Orochimaru sighed lightly. "Most of the jounin are thinking about it, even if they haven't said anything. You lasted weeks in the hands of Kumo's interrogators with nothing but scraps of chakra, and managed to resist physical and mental torture without even giving up your name, and you're just a genin. In Konoha, ANBU would be scouting you after you passed your chuunin exams."
"My medical ninjutsu helped," Sakura pointed out, the same way she did whenever anyone mentioned how prodigious her feat had been. "And Itachi-sensei was as kind as he could have been with Tsukiyomi, under the circumstances."
"Even that opened up a number of interesting questions," the snake sannin countered. "Would training all vulnerable operatives in the basics of medical ninjutsu extend the amount of torture it would take for them to break? Would it be better, although it's a violation of their rights, to equip all shinobi with a seal preventing them from speaking under duress? You've become interesting to a number of people for a number of reasons."
"It's not just that I survived all that without opening my mouth," she said, preparing to spill the one secret she hadn't been able to tell to anyone else yet. "It's that I knew that nobody would come for me, and I accepted it without thinking. You can't always rescue black ops the way you should try to rescue regular squads. Sometimes you can't even claim the black ops member. Naruto wouldn't be able to do it. Tenten might, same with Suigetsu, but Juugo? Karin? They're too hopeful. They wouldn't be able to accept it and bounce back in a reasonable time frame."
"And it will be from your generation that the first black ops members are recruited from, even though we're small and will not need many," her shishou completed the thought with a nod. "You're at the top of most lists for recruitment."

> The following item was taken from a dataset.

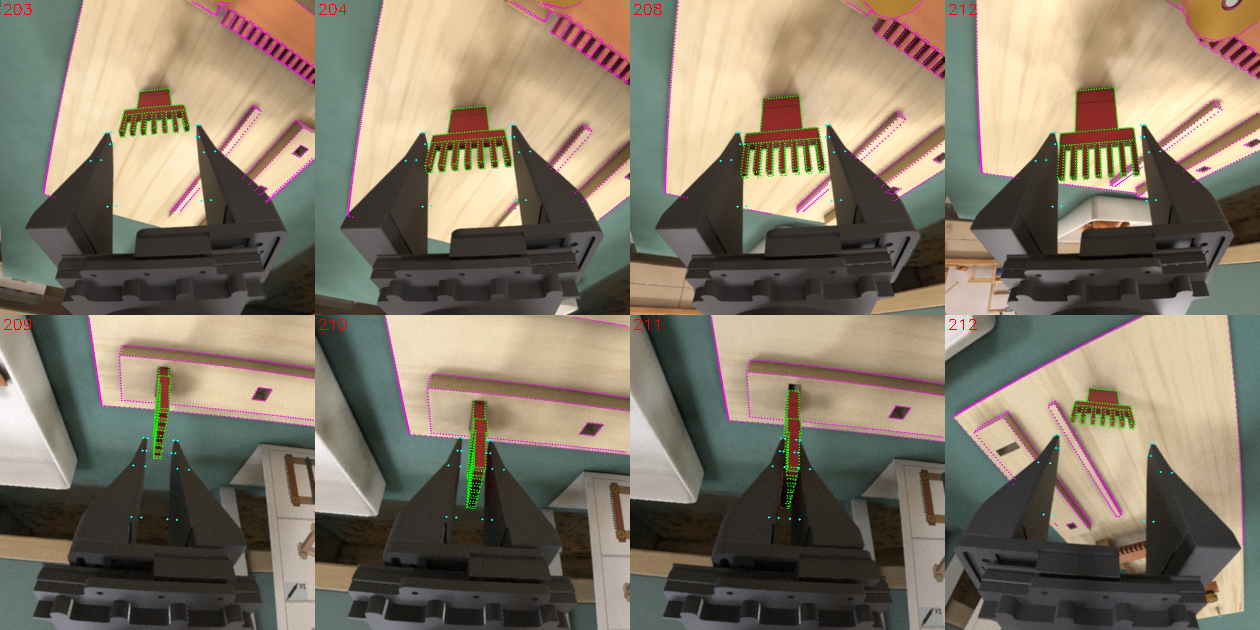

"Teach me," Sakura asked, hands clenching on her knees as she refused to bow her head, even as she asked for yet another favor. "Teach me what I need to know to be able to live long enough to come home and how to make sure that it doesn't break me in the process."
"Just to be clear," he set down the scroll he was looking at and looked her straight in the eye. "You want to learn how to be an assassin?"
"So that none of my other yearmates will have to go through what I do."
"We start in the morning," her shishou replied, making no comment about her audacity to ask even more from him. "And I will be having a few words with Uchiha so that he understands what I will be teaching you."
"If you think that's necessary," Sakura said, releasing the breath that she had unconsciously been holding. "Thank you shishou."
"Don't thank me for this." His eyes were cold as they studied her. "Black ops is not a division to enter lightly. Training a genin with the express purpose of shaping her into black ops goes against many of the principles Konoha attempted to instill in me. There is a reason eyebrows were raised at Uchiha and Hatake's recruitment young, and perhaps they were right. For your sake…" he trailed off for a moment, hesitating, before he finally continued. "I hope that they do not recruit for black ops before you have had many years as a jounin."